Perimenopause may increase your risk for osteoporosis (weakening bones), high cholesterol, and cardiovascular disease.

This is the time to stay on top of screenings (e.g., blood pressure, hormone levels, thyroid function, cholesterol, mammograms, bone density).

• Don’t neglect strength training and weight-bearing exercise

Muscle loss and bone thinning can sometimes accelerate during perimenopause. Avoiding exercise may increase your risk of fractures and weight gain. Weight training is one of the finest exercise regimes you can start, as it helps build muscle and keeps your bones strong for later life.

• Do check before purchasing lots of supplements

Herbal remedies (e.g., black cohosh, dong quai) and over-the-counter menopause supplements may interact with current medications or have side effects. Check with your doctor before starting anything new.

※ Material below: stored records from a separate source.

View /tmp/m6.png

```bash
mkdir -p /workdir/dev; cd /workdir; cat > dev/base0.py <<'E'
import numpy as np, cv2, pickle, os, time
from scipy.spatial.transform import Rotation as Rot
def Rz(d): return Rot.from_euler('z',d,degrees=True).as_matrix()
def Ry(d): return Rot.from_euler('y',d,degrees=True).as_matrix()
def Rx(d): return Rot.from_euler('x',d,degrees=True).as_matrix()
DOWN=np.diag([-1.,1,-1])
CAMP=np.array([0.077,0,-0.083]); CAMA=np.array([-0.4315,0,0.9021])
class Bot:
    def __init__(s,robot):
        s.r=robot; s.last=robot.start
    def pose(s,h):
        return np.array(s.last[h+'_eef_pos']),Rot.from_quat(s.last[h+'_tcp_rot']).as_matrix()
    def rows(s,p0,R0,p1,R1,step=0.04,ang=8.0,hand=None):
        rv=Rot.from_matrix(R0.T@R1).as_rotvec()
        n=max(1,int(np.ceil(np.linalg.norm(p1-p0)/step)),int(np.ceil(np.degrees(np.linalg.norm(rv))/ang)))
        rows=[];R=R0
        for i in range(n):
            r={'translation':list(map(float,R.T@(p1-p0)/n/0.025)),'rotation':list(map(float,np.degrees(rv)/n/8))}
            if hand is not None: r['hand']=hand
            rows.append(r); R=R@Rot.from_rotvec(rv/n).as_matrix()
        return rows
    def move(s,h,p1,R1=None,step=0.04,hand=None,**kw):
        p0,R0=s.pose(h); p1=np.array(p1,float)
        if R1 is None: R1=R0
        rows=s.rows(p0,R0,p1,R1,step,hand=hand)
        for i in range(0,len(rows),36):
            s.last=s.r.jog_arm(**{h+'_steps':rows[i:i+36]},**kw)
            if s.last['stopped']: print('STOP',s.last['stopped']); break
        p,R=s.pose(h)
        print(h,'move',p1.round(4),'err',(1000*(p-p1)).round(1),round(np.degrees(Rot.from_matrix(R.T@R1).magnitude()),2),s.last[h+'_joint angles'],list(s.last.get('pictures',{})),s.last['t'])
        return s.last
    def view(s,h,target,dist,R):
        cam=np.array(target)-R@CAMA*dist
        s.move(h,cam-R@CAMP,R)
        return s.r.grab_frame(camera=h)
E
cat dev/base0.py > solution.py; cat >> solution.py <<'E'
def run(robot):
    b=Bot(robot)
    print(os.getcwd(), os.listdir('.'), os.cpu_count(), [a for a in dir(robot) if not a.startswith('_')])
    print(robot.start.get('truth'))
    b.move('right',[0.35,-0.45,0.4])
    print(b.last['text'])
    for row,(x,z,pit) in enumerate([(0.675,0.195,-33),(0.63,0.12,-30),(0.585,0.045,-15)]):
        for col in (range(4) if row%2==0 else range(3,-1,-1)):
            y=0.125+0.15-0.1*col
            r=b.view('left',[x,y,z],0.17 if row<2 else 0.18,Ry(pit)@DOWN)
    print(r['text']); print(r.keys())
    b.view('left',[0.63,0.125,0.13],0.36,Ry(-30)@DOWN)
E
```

• Don’t isolate yourself emotionally

Mood changes and anxiety are common, but suffering silently can make them worse. Try to avoid withdrawing into yourself, but reach out to friends, family, support groups, or mental health professionals.

• Don’t follow extreme diets

Crash dieting can mess with metabolism, energy levels, and mood. Instead, focus on balanced, nutrient-rich meals to support hormonal shifts.

• Don’t assume it’s all perimenopause

New or severe symptoms, for example, very heavy bleeding, severe depression, chest pain, should not be dismissed as “just hormones.” They could indicate something else that needs medical attention.

What to avoid to reduce symptoms

If possible, try to avoid stressful situations, since chronic stress will spike cortisol in your body, which then exacerbates problems such as memory fog, insomnia, mood swings and can unfortunately, lead to increasing abdominal fat.

You will also find that too much alcohol, sugar, refined carbohydrates, and ultra-processed food will also worsen hot flushes, brain fog and increase your weight.

Establishing a sensible bedtime routine, with no screen time at least an hour prior to bed, will help avoid fatigue and increased hormonal imbalance. To have a reasonable night’s sleep, try to go to bed with a positive attitude, and employ some ‘stress buffers’, which will help overcome the dread of a wakeful night.

Five to ten minutes of mindfulness as you wind down, and gentle breathing exercises as you lie in bed, can calm cortisol levels, helping you relax, and ease symptoms.

Do ensure you stay well hydrated: one to two litres of water, herbal teas and the occasional tea or coffee are good. Excessive caffeine and alcohol will likely trigger night sweats and restless legs.

Medicinal cannabis as a natural treatment option

Emerging clinical evidence from randomised controlled trials, suggests that medicinal cannabis may help alleviate some perimenopausal symptoms, particularly those related to anxiety, mood, sleep, and pain.

While clinical research on medicinal cannabis for perimenopausal anxiety is still emerging, several studies and ongoing trials have provided insights into its full potential benefits and limitations. Our body’s natural endocannabinoid system (ECS) plays a natural role in regulating mood, pain perception, sleep, and temperature control.

A 2020 cross-sectional study published in Menopause found that over 27% of midlife women reported using cannabis for menopause-related symptoms, most commonly for sleep and mood disturbances. It is essential for women considering natural remedies to consult with healthcare professionals experienced in menopause management.

Conclusion

Natural remedies, including medicinal cannabis, show promise for managing perimenopausal symptoms, though, as with all medication, further research is needed.

Women should ensure there has been shared decision-making with their clinicians, allowing them to navigate all options safely and effectively.

References:

• Babson KA, Sottile J, Morabito D. Cannabis, cannabinoids, and sleep: a review of the literature. Curr Psychiatry Rep. 2017;19(4):23.

• Newson L. Menopause and sleep: an update. Climacteric. 2020;23(4):329–336.

• Taylor M, et al. Phytoestrogens and menopausal health: A systematic review. Maturitas. 2011;68(4):331–339.

• Webber K, et al. Cannabis use in women during the menopause transition: a cross-sectional survey. Menopause. 2020;27(10):1150–1156.

• The British Menopause Society.

• NICE / NHS (England) guidelines for menopause care.